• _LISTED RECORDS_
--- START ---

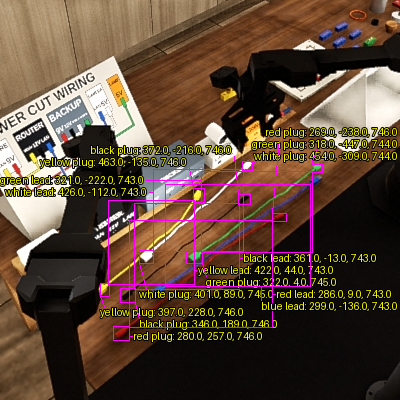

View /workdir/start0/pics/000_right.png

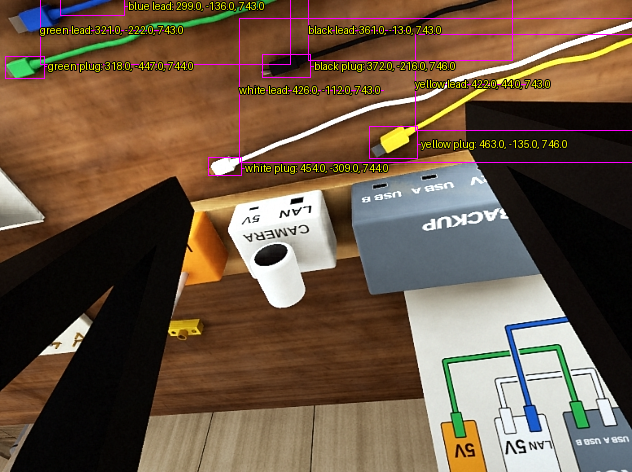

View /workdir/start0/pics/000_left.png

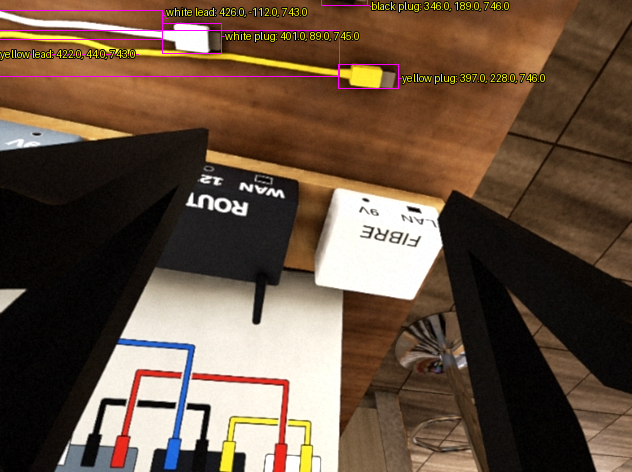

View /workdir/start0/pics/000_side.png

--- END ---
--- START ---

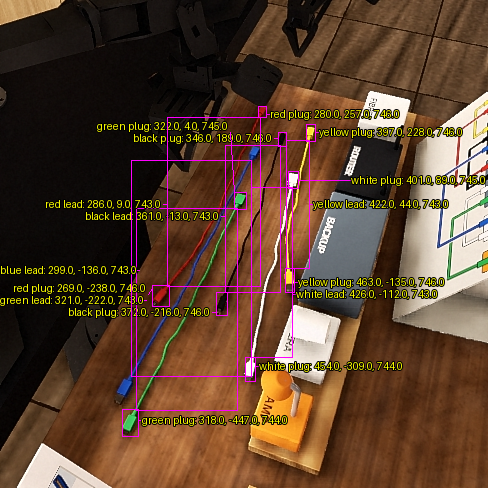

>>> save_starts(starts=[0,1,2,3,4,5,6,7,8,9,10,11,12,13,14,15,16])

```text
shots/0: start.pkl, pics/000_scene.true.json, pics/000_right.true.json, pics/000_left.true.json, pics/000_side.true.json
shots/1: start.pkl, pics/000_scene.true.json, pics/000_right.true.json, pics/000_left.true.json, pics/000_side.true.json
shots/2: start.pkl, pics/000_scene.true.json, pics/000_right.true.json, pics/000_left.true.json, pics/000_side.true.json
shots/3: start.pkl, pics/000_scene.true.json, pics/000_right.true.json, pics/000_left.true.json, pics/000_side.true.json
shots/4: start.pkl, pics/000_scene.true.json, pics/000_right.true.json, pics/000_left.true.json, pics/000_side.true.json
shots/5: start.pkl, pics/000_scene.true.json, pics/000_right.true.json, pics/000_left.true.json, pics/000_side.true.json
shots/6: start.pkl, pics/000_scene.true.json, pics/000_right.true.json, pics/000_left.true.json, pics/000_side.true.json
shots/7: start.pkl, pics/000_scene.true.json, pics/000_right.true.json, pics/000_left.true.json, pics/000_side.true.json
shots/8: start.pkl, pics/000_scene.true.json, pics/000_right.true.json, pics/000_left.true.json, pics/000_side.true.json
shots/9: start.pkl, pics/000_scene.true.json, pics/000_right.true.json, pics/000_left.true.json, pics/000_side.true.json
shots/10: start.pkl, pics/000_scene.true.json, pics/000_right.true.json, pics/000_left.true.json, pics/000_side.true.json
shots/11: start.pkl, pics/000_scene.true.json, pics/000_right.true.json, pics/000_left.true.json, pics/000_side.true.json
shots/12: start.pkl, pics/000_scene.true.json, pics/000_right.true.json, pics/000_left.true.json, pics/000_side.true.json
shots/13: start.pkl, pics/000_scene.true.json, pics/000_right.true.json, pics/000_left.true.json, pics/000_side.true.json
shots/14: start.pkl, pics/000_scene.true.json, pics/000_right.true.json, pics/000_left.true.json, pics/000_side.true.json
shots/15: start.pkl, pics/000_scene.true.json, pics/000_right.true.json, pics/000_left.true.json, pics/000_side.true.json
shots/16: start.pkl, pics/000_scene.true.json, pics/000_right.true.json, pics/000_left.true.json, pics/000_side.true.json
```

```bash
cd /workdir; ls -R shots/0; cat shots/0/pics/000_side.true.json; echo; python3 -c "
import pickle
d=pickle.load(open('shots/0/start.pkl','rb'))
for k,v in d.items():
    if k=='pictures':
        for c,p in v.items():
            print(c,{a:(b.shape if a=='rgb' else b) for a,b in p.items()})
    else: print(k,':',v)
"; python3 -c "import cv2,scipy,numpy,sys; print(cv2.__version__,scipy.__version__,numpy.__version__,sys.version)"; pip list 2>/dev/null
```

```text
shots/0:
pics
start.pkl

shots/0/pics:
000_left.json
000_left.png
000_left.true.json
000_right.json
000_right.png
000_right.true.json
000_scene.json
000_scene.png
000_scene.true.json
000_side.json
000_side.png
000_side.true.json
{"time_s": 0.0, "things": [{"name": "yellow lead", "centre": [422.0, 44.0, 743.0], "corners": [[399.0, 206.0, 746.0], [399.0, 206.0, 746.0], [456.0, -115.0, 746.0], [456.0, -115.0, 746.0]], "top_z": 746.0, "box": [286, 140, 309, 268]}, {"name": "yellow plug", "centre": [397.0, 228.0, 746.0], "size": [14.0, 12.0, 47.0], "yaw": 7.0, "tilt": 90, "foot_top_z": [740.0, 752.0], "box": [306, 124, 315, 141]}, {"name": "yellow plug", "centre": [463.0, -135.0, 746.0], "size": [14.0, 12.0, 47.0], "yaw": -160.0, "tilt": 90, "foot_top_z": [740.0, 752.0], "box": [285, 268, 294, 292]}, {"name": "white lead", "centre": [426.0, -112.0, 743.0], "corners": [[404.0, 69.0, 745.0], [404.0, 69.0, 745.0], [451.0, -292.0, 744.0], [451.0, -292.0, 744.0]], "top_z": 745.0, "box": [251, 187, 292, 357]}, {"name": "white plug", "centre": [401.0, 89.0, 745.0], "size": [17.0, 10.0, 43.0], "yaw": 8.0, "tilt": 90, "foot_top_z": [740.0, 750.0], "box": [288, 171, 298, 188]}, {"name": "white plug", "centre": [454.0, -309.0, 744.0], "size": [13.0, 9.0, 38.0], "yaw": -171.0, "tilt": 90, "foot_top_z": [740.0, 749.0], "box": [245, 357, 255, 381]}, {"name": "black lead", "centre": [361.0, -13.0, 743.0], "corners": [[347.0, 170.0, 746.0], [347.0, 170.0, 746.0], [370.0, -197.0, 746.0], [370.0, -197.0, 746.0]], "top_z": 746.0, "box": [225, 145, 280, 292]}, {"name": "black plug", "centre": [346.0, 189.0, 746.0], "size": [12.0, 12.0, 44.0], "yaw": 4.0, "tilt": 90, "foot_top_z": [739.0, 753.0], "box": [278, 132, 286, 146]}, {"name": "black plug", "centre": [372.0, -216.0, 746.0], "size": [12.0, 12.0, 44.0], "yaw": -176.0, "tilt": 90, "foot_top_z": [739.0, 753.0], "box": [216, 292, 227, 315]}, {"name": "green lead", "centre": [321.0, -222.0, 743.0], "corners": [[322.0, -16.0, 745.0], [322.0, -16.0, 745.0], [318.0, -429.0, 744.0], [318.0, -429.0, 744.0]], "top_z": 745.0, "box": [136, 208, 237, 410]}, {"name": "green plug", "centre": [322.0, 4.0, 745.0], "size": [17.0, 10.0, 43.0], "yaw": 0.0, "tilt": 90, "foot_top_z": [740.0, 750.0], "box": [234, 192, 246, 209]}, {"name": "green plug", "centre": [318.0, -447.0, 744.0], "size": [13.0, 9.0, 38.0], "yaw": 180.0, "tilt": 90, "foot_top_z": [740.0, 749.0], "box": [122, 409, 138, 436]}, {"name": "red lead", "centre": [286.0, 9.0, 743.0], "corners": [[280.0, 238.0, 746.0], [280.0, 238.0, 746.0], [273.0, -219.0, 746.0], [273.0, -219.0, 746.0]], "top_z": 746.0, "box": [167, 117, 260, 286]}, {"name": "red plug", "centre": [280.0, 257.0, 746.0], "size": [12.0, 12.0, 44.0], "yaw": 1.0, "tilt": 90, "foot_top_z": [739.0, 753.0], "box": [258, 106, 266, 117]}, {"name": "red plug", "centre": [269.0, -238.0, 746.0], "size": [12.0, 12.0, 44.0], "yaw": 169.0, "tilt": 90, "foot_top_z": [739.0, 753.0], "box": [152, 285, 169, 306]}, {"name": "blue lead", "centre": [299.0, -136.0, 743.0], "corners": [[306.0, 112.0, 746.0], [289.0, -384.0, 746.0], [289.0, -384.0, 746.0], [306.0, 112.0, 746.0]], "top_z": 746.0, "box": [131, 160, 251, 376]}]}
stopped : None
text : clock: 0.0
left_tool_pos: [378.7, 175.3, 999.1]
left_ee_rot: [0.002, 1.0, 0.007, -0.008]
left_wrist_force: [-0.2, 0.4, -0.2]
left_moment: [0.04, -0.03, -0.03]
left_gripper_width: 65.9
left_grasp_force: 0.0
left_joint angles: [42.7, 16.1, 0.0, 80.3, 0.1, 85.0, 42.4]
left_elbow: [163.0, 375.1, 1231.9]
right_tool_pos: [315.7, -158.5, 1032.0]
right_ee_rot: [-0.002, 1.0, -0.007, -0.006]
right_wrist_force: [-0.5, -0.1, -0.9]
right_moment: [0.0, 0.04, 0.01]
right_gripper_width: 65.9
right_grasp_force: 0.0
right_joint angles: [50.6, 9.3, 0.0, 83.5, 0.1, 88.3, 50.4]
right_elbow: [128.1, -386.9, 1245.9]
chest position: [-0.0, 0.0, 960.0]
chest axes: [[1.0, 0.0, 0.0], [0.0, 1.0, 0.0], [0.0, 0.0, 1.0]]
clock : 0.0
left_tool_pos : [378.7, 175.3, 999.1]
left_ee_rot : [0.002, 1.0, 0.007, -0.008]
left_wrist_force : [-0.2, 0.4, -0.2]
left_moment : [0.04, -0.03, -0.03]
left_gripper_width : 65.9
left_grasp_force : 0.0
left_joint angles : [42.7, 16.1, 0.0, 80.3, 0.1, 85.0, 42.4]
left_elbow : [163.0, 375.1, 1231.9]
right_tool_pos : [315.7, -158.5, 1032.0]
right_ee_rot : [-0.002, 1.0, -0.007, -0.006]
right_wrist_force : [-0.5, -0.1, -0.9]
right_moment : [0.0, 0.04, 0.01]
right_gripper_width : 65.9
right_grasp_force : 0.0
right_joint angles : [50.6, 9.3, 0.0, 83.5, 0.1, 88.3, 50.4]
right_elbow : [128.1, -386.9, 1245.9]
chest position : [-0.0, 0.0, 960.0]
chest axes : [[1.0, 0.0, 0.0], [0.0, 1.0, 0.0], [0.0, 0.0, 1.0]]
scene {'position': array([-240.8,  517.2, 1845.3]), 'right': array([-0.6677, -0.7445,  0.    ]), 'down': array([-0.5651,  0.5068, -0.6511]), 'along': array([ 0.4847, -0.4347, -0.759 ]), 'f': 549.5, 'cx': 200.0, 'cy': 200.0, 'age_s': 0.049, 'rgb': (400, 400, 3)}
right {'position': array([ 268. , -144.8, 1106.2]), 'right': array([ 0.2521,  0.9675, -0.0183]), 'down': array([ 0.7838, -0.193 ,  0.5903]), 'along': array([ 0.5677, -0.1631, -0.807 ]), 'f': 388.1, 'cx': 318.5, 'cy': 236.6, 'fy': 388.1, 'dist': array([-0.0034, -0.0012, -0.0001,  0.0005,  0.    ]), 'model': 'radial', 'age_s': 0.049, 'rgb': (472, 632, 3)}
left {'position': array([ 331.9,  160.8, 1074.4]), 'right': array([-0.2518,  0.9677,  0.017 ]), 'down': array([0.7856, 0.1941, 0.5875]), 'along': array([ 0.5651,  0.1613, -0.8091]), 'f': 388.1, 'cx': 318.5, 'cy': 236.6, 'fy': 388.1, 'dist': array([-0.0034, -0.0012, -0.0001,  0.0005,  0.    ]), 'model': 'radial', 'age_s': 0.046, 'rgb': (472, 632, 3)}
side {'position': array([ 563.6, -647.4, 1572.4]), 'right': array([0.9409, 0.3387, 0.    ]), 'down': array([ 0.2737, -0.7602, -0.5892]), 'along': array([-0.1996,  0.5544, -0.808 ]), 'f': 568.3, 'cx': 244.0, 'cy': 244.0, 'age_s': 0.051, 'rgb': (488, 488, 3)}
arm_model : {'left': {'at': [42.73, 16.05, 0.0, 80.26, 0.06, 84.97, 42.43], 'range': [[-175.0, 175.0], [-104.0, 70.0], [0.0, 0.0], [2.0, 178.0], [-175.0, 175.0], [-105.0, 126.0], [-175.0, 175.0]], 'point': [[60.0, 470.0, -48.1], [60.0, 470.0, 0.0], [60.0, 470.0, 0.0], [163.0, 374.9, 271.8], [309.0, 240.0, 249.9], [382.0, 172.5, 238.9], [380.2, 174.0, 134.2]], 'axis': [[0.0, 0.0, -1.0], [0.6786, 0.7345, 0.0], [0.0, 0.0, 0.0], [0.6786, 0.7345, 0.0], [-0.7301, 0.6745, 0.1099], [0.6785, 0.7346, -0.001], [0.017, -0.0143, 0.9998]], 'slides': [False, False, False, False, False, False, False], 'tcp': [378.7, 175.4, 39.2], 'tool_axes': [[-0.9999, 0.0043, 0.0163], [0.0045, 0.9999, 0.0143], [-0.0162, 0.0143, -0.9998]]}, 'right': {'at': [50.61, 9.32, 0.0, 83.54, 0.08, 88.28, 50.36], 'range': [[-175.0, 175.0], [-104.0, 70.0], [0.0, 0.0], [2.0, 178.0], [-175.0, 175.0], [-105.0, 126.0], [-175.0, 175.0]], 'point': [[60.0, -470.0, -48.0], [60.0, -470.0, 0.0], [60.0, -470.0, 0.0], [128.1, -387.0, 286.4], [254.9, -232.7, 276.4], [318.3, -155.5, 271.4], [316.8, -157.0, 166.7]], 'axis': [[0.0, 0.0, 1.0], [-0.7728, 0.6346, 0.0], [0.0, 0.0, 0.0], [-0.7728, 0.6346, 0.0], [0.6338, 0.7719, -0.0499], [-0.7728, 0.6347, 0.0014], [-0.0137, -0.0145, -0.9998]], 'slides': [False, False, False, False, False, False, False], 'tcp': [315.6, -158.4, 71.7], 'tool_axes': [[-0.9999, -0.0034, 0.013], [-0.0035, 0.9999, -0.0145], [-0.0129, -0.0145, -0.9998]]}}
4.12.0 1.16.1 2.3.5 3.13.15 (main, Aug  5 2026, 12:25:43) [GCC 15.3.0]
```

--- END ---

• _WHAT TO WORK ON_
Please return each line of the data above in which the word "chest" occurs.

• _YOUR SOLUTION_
chest position: [-0.0, 0.0, 960.0]
chest axes: [[1.0, 0.0, 0.0], [0.0, 1.0, 0.0], [0.0, 0.0, 1.0]]
chest position : [-0.0, 0.0, 960.0]
chest axes : [[1.0, 0.0, 0.0], [0.0, 1.0, 0.0], [0.0, 0.0, 1.0]]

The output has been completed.